PENGU today news: Pudgy Penguins outlook remains bearish with resistance at $0.01139 and volatility elevated
Pudgy Penguins (PENGU) is trading at $0.00992, which is below its MA-20 at $0.01119, MA-50 at $0.01328, and MA-200 at $0.02273, signaling sustained downward pressure across short-, medium-, and long-term trends. The nearest dynamic resistance is the Ichimoku Kijun at $0.01139, while support is limited given the price remains well beneath major moving averages.
Highlights
- The SEC has delayed its decision on the proposed Canary PENGU ETF, submitted in June 2025, pushing the review to October 12, 2025.
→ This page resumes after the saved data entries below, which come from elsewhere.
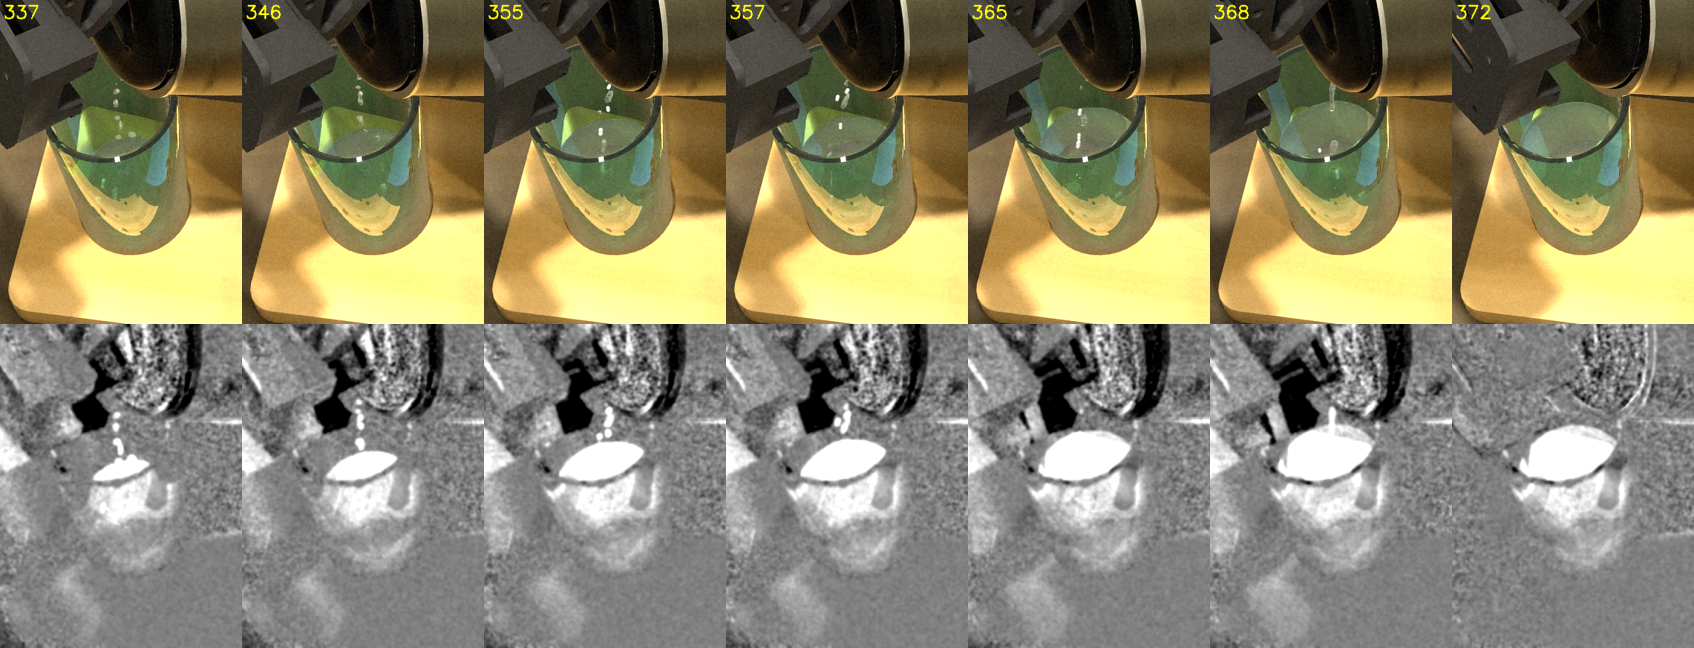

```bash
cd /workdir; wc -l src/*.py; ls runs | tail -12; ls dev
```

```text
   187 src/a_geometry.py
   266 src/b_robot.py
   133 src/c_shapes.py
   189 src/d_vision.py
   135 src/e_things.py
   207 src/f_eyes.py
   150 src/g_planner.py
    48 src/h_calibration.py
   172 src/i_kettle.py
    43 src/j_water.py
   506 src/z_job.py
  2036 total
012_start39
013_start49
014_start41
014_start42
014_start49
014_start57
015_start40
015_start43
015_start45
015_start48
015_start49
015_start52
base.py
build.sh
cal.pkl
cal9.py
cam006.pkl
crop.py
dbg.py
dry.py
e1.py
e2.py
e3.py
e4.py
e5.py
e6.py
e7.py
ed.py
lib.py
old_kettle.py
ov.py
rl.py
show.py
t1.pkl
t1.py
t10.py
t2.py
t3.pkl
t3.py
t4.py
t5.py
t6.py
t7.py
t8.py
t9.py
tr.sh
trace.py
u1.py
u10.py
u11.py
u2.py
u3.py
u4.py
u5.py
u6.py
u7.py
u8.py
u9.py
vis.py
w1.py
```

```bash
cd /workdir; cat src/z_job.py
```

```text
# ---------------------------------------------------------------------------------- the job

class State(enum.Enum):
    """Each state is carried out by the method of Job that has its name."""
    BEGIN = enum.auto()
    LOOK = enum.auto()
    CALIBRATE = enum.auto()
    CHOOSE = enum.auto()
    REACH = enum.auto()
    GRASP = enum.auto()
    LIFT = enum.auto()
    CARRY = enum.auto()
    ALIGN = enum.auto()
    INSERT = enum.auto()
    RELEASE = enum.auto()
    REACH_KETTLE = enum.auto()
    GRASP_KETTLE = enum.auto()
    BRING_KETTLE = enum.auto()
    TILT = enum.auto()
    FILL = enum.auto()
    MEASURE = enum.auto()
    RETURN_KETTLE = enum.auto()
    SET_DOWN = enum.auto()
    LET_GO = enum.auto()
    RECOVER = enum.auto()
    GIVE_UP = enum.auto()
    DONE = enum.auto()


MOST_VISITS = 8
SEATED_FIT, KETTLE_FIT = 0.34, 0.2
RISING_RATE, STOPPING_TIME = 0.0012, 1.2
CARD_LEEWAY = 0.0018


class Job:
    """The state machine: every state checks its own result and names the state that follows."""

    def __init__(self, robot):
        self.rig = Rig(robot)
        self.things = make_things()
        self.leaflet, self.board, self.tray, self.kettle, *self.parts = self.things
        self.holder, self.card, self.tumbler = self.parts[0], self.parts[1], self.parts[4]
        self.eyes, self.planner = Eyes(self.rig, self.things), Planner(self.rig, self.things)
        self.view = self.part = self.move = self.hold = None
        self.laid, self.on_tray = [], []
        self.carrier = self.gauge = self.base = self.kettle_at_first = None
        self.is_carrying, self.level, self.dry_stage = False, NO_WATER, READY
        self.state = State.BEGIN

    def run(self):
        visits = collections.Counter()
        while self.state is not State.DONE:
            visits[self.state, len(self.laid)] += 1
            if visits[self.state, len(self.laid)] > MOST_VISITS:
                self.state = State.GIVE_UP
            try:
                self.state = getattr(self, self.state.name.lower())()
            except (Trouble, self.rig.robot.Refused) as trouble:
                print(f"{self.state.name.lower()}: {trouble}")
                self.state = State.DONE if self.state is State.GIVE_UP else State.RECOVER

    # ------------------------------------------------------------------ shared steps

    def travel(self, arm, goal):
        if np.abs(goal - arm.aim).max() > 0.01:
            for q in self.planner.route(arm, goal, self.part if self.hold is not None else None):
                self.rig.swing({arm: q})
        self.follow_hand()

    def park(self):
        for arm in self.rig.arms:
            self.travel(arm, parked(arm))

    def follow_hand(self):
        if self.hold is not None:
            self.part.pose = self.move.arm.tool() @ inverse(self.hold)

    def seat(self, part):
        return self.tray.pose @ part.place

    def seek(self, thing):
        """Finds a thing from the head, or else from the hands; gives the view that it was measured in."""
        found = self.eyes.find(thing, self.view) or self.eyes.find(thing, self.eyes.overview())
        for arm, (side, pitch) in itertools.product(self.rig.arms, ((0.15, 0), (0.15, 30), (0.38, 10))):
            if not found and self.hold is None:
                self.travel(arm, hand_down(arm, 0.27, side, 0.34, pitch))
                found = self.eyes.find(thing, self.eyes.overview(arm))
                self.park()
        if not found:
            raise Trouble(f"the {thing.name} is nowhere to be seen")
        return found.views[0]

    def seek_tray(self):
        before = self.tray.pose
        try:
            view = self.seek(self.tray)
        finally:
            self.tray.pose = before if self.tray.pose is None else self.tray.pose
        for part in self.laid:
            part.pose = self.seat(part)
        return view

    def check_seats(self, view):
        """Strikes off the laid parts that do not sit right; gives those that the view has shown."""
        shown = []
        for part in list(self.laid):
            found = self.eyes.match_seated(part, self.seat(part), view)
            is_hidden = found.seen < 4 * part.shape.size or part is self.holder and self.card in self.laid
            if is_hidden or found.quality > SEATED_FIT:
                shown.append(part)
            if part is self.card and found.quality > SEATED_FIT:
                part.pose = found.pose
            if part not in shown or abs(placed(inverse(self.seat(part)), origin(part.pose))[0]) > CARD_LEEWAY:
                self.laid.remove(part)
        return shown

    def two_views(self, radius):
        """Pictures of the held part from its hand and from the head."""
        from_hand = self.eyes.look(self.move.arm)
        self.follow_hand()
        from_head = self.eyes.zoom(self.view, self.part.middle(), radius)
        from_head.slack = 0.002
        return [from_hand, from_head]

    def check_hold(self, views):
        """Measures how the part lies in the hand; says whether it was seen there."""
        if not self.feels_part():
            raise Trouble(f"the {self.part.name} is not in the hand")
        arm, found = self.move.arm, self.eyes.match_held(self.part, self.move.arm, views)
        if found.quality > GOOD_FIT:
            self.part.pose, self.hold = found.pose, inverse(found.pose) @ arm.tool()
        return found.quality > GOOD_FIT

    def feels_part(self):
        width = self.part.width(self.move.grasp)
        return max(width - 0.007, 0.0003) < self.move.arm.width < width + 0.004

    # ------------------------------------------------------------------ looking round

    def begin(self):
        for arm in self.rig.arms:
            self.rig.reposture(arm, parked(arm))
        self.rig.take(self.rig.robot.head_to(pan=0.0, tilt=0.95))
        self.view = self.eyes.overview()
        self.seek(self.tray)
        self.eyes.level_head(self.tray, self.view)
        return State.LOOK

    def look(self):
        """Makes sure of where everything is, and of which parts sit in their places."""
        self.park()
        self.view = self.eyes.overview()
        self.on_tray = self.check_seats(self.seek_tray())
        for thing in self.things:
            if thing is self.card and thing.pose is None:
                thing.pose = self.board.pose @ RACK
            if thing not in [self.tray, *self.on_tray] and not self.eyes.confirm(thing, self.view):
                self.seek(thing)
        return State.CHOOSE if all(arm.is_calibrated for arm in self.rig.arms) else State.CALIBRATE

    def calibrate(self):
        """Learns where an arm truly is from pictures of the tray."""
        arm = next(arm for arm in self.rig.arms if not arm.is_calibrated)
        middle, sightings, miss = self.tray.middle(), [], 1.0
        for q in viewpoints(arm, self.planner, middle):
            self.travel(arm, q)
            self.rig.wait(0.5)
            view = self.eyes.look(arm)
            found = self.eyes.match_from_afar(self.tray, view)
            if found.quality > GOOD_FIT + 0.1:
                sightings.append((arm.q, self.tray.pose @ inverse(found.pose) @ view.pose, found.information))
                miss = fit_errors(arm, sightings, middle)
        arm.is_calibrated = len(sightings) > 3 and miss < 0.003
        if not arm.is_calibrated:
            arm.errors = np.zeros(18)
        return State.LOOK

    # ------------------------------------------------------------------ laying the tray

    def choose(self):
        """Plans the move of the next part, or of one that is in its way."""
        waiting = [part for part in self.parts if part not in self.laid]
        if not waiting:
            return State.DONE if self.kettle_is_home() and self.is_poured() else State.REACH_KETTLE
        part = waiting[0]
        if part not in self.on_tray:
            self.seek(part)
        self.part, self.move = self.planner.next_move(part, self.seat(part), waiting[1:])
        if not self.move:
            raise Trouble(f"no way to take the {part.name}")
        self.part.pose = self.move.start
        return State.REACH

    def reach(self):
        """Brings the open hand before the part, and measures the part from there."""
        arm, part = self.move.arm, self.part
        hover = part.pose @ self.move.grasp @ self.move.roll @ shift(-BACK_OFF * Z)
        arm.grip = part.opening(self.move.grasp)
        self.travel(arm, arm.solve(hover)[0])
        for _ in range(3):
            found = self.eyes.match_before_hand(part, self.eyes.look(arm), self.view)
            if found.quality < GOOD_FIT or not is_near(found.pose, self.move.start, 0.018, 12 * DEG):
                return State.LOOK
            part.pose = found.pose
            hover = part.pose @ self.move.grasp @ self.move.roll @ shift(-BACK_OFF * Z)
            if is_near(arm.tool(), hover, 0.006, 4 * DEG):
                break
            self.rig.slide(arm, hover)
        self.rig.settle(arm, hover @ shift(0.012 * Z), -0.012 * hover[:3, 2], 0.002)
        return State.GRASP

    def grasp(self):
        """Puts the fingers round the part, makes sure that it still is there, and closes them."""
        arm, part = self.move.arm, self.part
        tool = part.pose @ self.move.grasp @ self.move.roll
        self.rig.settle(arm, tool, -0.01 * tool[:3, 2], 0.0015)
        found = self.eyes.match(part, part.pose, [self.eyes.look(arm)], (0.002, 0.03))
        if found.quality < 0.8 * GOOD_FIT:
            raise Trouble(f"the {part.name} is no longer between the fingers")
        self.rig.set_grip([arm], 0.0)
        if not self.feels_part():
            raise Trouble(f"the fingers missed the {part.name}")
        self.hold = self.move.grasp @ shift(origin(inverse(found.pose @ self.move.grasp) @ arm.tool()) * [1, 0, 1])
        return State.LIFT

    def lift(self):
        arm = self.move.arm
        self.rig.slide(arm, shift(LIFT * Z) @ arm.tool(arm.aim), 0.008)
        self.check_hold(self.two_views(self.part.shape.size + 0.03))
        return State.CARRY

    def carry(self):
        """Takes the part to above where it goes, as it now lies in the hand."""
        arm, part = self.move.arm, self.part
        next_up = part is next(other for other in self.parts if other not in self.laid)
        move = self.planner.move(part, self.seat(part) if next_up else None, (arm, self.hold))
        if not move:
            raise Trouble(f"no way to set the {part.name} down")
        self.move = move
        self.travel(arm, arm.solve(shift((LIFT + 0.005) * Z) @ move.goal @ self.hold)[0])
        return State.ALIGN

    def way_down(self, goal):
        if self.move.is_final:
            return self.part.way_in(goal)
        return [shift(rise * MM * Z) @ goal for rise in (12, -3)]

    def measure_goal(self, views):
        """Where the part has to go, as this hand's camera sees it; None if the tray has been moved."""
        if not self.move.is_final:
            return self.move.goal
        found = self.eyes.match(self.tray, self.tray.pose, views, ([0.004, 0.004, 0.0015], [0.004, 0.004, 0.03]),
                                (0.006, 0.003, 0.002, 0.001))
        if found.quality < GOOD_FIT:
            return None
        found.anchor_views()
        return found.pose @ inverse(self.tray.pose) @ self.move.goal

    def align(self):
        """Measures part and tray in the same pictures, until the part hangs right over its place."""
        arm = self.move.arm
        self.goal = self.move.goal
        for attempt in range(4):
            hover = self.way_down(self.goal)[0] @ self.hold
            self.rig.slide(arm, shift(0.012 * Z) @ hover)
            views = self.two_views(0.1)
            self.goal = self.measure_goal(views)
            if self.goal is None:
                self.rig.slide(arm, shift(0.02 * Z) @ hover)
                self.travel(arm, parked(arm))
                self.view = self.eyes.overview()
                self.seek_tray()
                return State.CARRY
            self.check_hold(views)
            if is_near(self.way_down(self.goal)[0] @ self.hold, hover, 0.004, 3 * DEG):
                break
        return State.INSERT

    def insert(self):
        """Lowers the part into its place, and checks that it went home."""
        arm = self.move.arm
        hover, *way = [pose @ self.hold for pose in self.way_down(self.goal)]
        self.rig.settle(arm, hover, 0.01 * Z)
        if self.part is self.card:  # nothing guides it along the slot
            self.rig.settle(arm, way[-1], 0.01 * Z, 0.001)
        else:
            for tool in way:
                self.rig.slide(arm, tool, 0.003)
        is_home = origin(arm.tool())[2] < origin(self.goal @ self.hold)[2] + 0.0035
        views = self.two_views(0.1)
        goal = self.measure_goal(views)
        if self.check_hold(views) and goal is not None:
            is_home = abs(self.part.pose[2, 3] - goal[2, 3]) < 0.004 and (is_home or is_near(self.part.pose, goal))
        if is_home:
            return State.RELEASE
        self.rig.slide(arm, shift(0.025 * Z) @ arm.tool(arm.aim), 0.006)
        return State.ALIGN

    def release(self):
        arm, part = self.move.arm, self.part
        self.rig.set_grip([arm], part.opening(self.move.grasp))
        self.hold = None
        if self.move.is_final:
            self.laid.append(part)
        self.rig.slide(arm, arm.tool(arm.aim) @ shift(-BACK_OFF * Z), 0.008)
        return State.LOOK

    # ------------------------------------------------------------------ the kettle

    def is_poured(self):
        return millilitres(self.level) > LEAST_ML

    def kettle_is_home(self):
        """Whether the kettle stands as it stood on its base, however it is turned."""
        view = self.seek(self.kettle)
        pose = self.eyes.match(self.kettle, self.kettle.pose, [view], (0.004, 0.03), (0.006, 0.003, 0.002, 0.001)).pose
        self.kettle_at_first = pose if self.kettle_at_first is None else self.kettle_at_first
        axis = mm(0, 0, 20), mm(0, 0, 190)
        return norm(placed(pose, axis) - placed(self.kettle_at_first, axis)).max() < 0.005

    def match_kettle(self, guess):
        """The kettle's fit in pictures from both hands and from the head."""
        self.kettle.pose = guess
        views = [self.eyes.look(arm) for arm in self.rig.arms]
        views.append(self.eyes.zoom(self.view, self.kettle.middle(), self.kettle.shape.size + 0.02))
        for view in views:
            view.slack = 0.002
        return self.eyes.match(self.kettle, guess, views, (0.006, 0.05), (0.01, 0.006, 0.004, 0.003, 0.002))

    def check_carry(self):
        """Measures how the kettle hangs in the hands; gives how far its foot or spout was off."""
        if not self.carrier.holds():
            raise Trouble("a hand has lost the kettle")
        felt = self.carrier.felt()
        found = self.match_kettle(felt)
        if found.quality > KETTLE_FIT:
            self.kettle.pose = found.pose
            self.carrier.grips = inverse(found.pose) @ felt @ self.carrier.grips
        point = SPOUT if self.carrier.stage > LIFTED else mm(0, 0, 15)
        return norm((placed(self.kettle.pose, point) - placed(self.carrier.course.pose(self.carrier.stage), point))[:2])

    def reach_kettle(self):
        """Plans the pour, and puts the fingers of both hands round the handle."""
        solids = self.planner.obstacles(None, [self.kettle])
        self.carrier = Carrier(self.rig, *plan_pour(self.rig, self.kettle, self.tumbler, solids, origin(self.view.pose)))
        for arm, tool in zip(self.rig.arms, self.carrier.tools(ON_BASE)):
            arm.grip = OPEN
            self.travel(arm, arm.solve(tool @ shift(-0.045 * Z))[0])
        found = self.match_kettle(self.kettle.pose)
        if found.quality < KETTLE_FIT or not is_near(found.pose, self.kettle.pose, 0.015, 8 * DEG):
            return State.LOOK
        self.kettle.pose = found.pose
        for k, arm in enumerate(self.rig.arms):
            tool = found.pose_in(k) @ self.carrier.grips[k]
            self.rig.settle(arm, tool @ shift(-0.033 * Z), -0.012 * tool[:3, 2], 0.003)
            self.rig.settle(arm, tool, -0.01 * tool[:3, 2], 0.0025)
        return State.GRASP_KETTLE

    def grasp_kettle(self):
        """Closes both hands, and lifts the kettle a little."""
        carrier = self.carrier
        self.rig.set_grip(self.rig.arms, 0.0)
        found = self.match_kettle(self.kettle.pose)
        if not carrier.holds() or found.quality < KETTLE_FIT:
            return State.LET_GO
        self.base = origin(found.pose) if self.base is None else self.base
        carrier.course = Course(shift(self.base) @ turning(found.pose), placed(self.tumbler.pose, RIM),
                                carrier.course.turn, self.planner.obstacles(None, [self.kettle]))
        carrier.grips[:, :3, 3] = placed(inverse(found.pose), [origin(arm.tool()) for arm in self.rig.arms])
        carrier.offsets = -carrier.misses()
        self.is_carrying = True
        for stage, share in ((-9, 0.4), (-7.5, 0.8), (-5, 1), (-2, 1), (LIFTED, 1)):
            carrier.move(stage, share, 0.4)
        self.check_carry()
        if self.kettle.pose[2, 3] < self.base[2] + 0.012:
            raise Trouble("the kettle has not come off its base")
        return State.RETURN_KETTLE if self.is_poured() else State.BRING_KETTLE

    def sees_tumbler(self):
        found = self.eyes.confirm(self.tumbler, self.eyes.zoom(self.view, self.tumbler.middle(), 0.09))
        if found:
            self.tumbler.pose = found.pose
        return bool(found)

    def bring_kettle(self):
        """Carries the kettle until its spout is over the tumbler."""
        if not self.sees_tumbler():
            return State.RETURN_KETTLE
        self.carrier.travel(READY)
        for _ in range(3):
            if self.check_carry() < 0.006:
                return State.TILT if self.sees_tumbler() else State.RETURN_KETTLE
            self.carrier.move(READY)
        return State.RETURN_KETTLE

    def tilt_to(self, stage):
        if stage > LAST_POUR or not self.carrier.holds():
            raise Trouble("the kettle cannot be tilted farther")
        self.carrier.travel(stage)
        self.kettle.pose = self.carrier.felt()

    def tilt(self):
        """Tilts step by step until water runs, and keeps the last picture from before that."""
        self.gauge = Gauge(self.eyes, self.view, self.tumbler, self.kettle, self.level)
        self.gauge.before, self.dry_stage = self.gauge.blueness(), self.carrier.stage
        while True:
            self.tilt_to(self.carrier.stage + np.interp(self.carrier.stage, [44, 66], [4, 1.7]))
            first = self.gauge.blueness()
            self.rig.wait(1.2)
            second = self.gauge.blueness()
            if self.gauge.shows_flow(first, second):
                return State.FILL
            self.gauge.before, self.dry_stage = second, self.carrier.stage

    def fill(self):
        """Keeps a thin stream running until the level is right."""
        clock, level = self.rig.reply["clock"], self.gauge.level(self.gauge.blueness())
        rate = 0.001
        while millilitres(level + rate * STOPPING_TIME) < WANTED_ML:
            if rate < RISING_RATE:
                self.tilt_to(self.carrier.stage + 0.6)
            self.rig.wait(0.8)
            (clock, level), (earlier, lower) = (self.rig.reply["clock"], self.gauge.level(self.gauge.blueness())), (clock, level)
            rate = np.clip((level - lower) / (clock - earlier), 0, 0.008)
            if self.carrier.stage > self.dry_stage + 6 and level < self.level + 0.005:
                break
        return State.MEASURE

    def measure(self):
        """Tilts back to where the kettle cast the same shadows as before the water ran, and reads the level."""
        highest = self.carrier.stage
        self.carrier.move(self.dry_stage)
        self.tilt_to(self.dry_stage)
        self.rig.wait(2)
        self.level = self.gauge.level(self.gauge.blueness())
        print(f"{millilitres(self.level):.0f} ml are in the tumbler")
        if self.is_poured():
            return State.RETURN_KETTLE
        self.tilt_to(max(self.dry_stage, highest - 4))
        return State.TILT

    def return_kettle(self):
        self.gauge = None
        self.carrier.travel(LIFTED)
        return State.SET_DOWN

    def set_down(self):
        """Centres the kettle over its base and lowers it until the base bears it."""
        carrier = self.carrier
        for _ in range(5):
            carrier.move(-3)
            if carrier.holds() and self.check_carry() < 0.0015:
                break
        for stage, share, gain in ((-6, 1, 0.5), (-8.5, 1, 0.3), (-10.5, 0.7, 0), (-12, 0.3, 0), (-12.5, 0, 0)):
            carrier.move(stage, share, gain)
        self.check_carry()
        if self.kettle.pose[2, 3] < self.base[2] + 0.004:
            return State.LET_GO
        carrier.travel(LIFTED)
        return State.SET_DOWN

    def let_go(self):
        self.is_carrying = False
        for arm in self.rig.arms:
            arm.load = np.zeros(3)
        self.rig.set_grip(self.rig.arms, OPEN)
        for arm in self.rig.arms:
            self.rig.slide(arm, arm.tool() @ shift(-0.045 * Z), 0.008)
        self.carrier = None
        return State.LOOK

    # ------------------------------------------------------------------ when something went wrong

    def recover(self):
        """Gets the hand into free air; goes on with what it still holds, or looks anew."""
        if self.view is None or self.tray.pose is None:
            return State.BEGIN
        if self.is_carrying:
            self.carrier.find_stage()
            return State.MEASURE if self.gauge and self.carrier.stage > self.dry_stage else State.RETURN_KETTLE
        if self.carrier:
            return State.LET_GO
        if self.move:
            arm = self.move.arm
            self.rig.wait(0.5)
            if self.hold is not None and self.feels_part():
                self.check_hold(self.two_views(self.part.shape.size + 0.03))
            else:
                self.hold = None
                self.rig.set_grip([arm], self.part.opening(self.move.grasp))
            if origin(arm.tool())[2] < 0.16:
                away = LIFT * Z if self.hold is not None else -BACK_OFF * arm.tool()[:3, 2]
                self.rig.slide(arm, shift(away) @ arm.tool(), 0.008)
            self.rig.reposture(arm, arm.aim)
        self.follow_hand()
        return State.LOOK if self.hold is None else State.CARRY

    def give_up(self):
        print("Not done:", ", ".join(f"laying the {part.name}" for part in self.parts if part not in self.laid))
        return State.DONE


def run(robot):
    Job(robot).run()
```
- PENGU's ecosystem is expanding with new projects like penguSOL and Pudgy World, plus collaborations with Care Bears, Lufthansa, and Bitso.
- PENGU's token profile continues to be shaped by increased regulatory focus, ecosystem growth, and new listings on chains like BNB Smart Chain.
Regulatory delay and ecosystem expansion steer sentiment after ETF postponement
A key development for Pudgy Penguins is the delayed approval of the proposed Canary PENGU ETF by the SEC, which was originally submitted in June 2025 and is now postponed for review until October 12, 2025. The PENGU ecosystem is also expanding with new projects such as penguSOL and Pudgy World, as well as strategic collaborations involving brands like Care Bears, Lufthansa, and Bitso. Regulatory attention, ongoing ecosystem growth, and listings on chains like BNB Smart Chain continue to shape the token’s profile.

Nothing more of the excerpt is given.